First, it seems like you should be able to identify the particular alternative hypothesis, i.e., which of the three potential intervals the "additional" data would come from, simply by looking which of the three intervals contains the most excess data over what we would expect under the null hypothesis of a normal distribution.

Next, the probably best way to continue would be a likelihood ratio test between two competing models for the data.

  1. A mixture between (a) a mixture of a truncated normal distribution and two point masses at 0 and 3 and (b) a uniform distribution on a prespecified interval.
  2. The mixture between the truncated normal and the two point masses, part (a) without (b) above.

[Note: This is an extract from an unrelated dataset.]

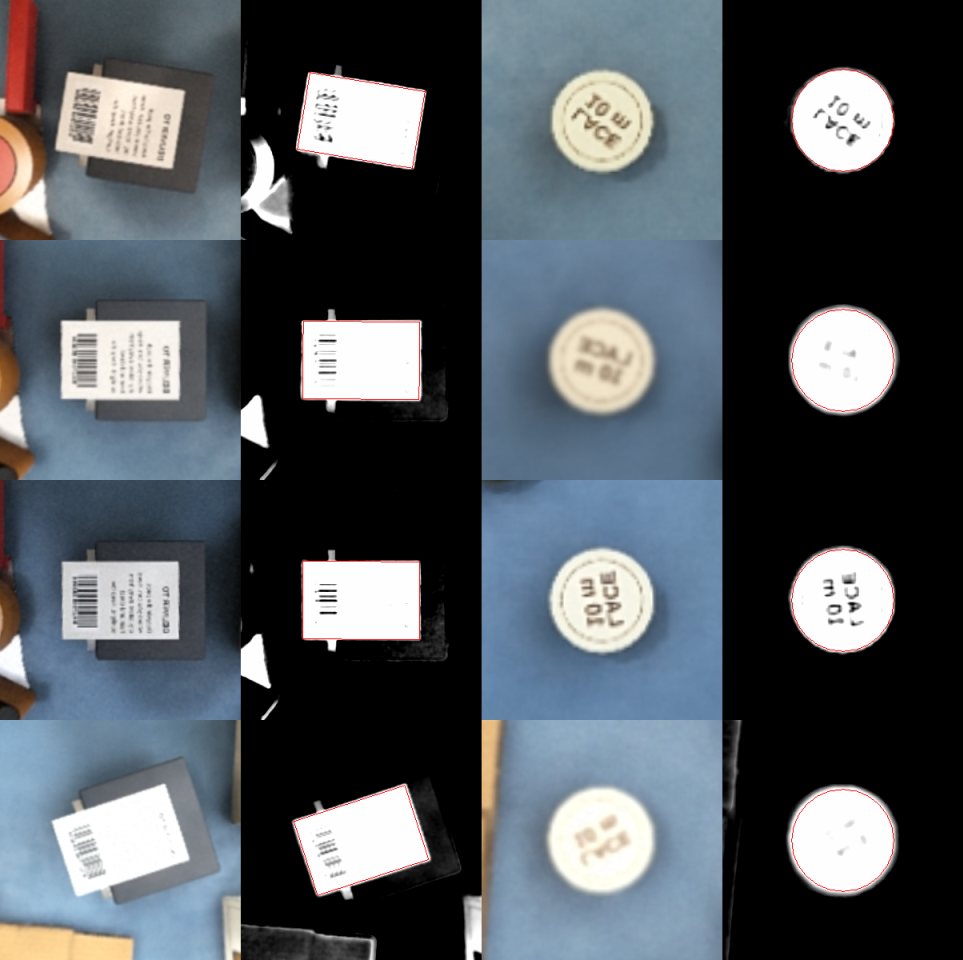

Unfortunately, the likelihood functions involved are a bit icky... maybe someone with more time could set these up. It might be best to bootstrap the test itself once we have the likelihoods.

A much simpler alternative would be to use a two-sample Kolomogorov-Smirnov test: compare your data against a simulated data sample under the null hypothesis of that mixture between a truncated normal and two point masses with no "additional data".

Here is an example. I will use R, simply because I am more fluent in that.

# a function to simulate data
simulate_obs <- function(n_orig,m_orig,sd_orig,n_add,a_add,b_add) {
    obs <- c(rnorm(n_orig,m_orig,sd_orig),runif(n_add,a_add,b_add))
    pmin(pmax(obs,0),3)
}

simulation parameters


n_orig <- 1000
m_orig <- 1.5
sd_orig <- 0.5
n_add <- 70
a_add <- 1.96
b_add <- 1.99


simulate your "real" data


set.seed(1)
obs_orig <- simulate_obs (n_orig,m_orig,sd_orig,n_add,a_add,b_add)


simulate under the null hypothesis


null_sample <- simulate_obs(length(obs_orig),mean(obs_orig),sd(obs_orig),0,0,3)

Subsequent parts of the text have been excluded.